25/07/2022
(CNN)Gun owners allowed to carry handguns without permits or training. Parents of transgender children facing investigation by state officials. Women forced to drive hours out-of-state to access abortion.
This is Texas now: While the Lone Star State has long been a bastion of Republican politics, new laws and policies have taken Texas further to the right in recent years than it has been in decades.
Elected officials and political observers in the state say a major factor in the transformation can be traced back to West Texas. Two billionaire oil and fracking magnates from the region, Tim Dunn and Farris Wilks, have quietly bankrolled some of Texas' most far-right political candidates -- helping reshape the state's Republican Party in their worldview.
Over the last decade, Dunn and his wife, Terri, have contributed more than $18 million to state candidates and political action committees, while Wilks and his wife, Jo Ann, have given more than $11 million, putting them among the top donors in the state.
Tim Dunn is seen during a National Network for Safe Communities conference in 2015. (From National Network for Safe Communities)
Tim Dunn is seen during a National Network for Safe Communities conference in 2015. (From National Network for Safe Communities)
The beneficiaries of the energy tycoons' combined spending include the farthest-right members of the legislature and authors of the most high-profile conservative bills passed in recent years, according to a CNN analysis of Texas Ethics Commission data. Dunn and Wilks also hold sway over the state's legislative agenda through a network of non-profits and advocacy groups that push conservative policy issues.
Critics, and even some former associates, say that Dunn and Wilks demand loyalty from the candidates they back, punishing even deeply conservative legislators who cross them by bankrolling primary challengers. Kel Seliger, a longtime Republican state senator from Amarillo who has clashed with the billionaires, said their influence has made Austin feel a little like Moscow.
"It is a Russian-style oligarchy, pure and simple," Seliger said. "Really, really wealthy people who are willing to spend a lot of money to get policy made the way they want it -- and they get it."
In this Dec. 29, 2015, file photo, Farris Wilks watches U.S. Senator and then-presidential candidate Ted Cruz deliver remarks in Cisco, Texas.
In this Dec. 29, 2015, file photo, Farris Wilks watches U.S. Senator and then-presidential candidate Ted Cruz deliver remarks in Cisco, Texas.
Dragged to the 'hard right'
Dunn and Wilks did not respond to repeated requests for comment. In past interviews and opinion pieces, Dunn has argued that his political spending is focused on making Texas' state government more accountable to its voters, while Wilks has described his donations as aimed at electing principled conservative leaders.

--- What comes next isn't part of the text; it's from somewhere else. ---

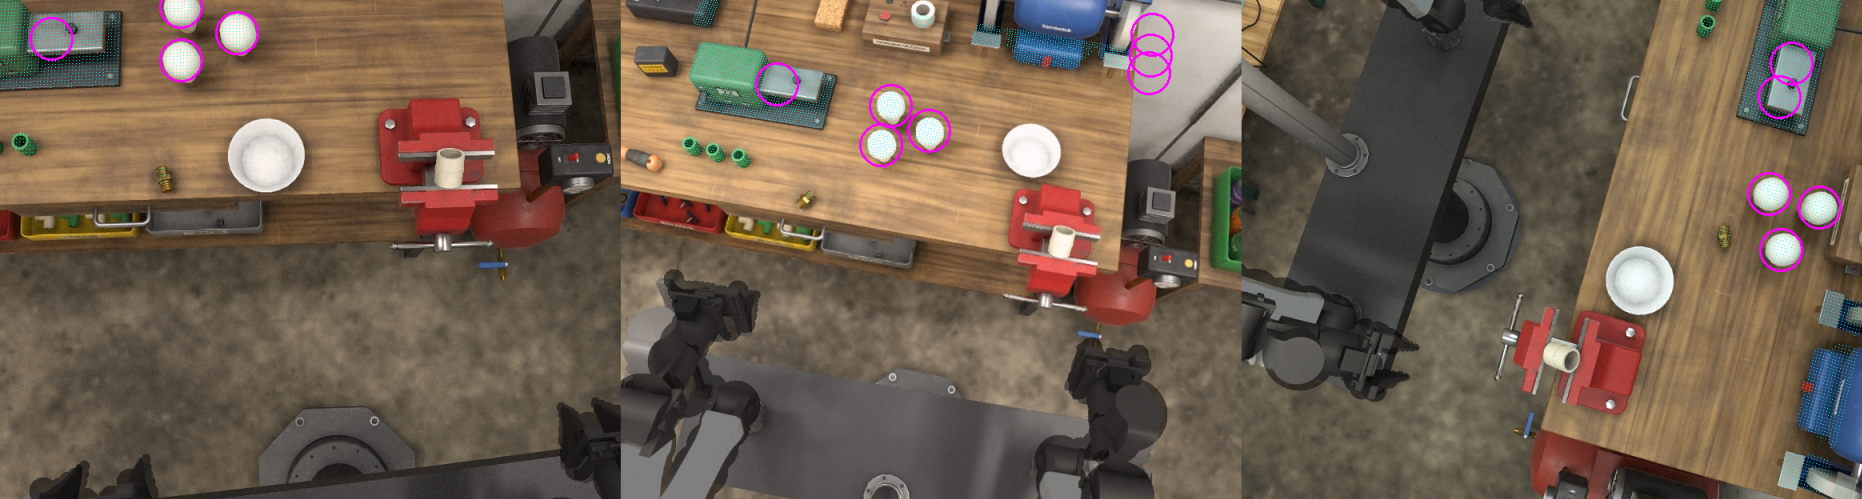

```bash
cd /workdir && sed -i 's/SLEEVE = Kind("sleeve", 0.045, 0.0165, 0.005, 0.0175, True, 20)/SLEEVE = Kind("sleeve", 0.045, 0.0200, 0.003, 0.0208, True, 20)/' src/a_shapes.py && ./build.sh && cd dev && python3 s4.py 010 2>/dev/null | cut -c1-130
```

Former associates of Dunn and Wilks who spoke to CNN said the billionaires are both especially focused on education issues, and their ultimate goal is to replace public education with private, Christian schooling. Wilks is a pastor at the church his father founded, and Dunn preaches at the church his family attends. In their sermons, they paint a picture of a nation under siege from liberal ideas.
"The cornerstones of our government are crumbling and starting to come apart," Wilks declared in a 2014 sermon at his insular church, the Assembly of Yahweh 7th Day. "And it's because of the lack of morality, the lack of belief in our heavenly Father."
Texas' far-right shift has national implications: The candidates Dunn and Wilks have supported have turned the state legislature into a laboratory for far-right policy that's starting to gain traction across the US.
The Texas State Capitol is seen on the first day of the 87th Legislature& #39;s third special session on September 20, 2021 in Austin, Texas.
The Texas State Capitol is seen on the first day of the 87th Legislature's third special session on September 20, 2021 in Austin, Texas.
Dunn and Wilks have been less successful in the 2022 primary elections than in past years: Almost all of the GOP legislative incumbents opposed by Defend Texas Liberty, a political action committee primarily funded by the duo, won their primaries this spring, and the group spent millions of dollars supporting a far-right opponent to Gov. Greg Abbott who lost by a wide margin.
But experts say the billionaires' recent struggles are in part a symptom of their past success: Many of the candidates they're challenging from the right, from Abbott down, have embraced more and more conservative positions, on issues from transgender rights to guns to voting.
"They dragged all the moderate candidates to the hard right in order to keep from losing," said Bud Kennedy, a columnist for the Fort Worth Star-Telegram newspaper who's covered 18 sessions of the Texas legislature.
"I don't think regular Texans are as conservative as their elected officials," Kennedy said. "The reason that Texas has moved to the right is because the money's there."